El progenitor de Eduardo Merino se ha jubilado recientemente, así que este joven de Tricio de 40 años se planteó continuar con la explotación de viñedo familiar porque «es lo que he hecho con mi padre toda la vida». «Me acabo de instalar, con la idea de seguir con la viña y algo más si puedo», avanza.

En su opinión, «el viñedo constituye uno de los mejores cultivos que hay en La Rioja», por la rentabilidad que ofrece. «Creo que es uno de los que realmente puedes vivir», sostiene.
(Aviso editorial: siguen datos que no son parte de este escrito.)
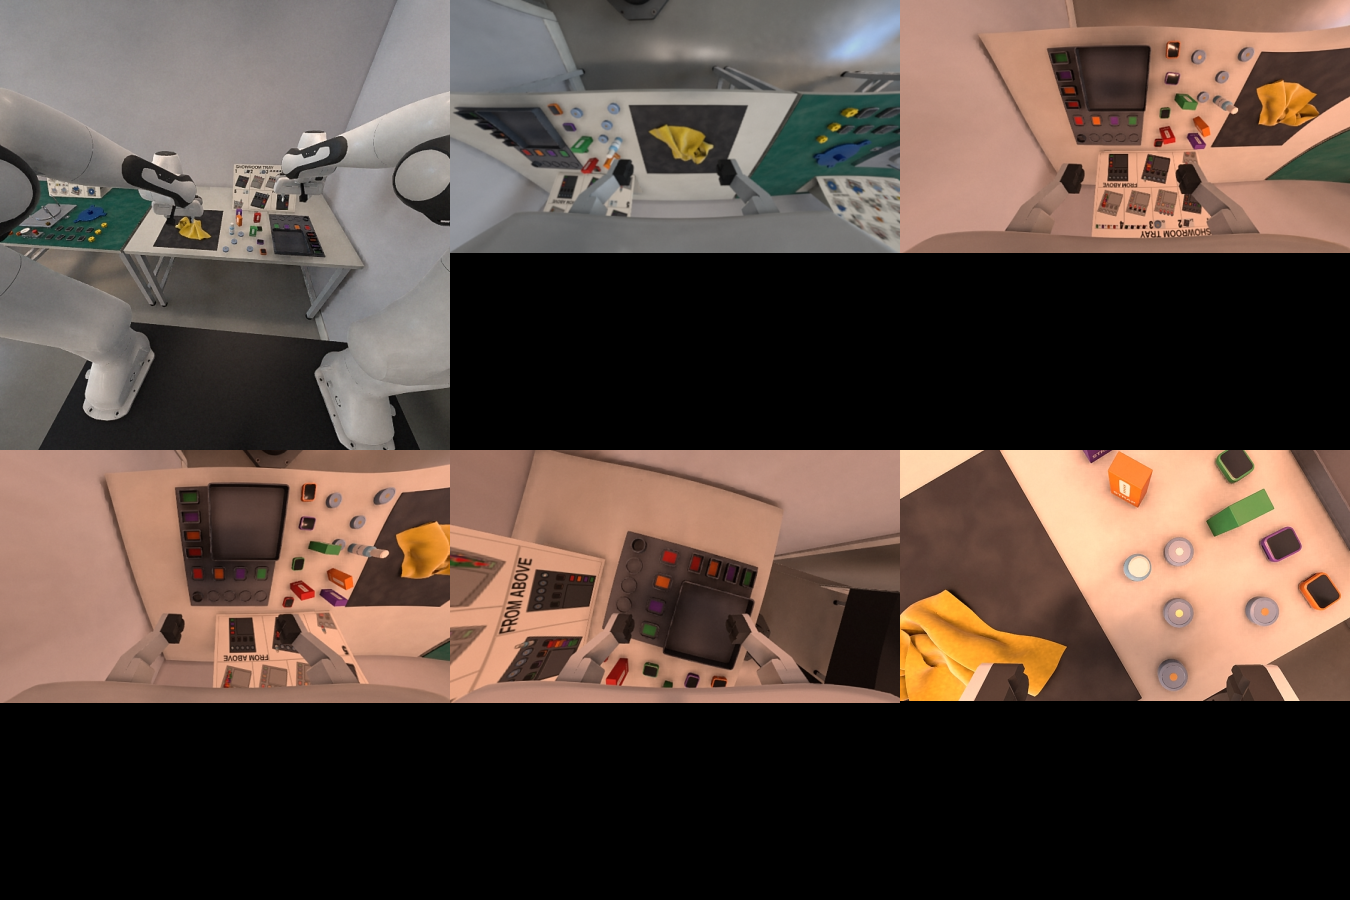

No obstante, si su padre no le hubiera traspasado toda la infraestructura agraria y las tierras «me resultaría realmente inviable meterme en esto ahora mismo».

«En este sector tienes que contar con un respaldo de atrás, de tus padres o familia, porque tampoco está como para dedicarte a ello de hoy para mañana, puesto que las inversiones son muy elevadas», explica el riojalteño.

Eduardo solicitó las ayudas a la incorporación de jóvenes al agro de la Consejería de Agricultura, Ganadería y Medio Ambiente, sin las que admite que «quizá no hubiera podido continuar».

«Los 24.000 euros del primer plazo (el 60% de los 40.000 euros a que asciende la cuantía total) son los que me han permitido seguir con la explotación», reconoce. De no haberlos obtenido, señala que «habría tenido que mirar otras fórmulas para haberme financiado durante este año».

Este joven viticultor de Tricio ha participado a su vez en el programa de formación para quienes se incorporan a la empresa agraria promovido por el Gobierno de La Rioja. «Me ha servido de mucho, porque te informan y aprendes cosas», asegura. En cualquier caso, indica que «no tienes que saber de todo, pero se trata de conceptos que ya se te quedan y que luego te suenan».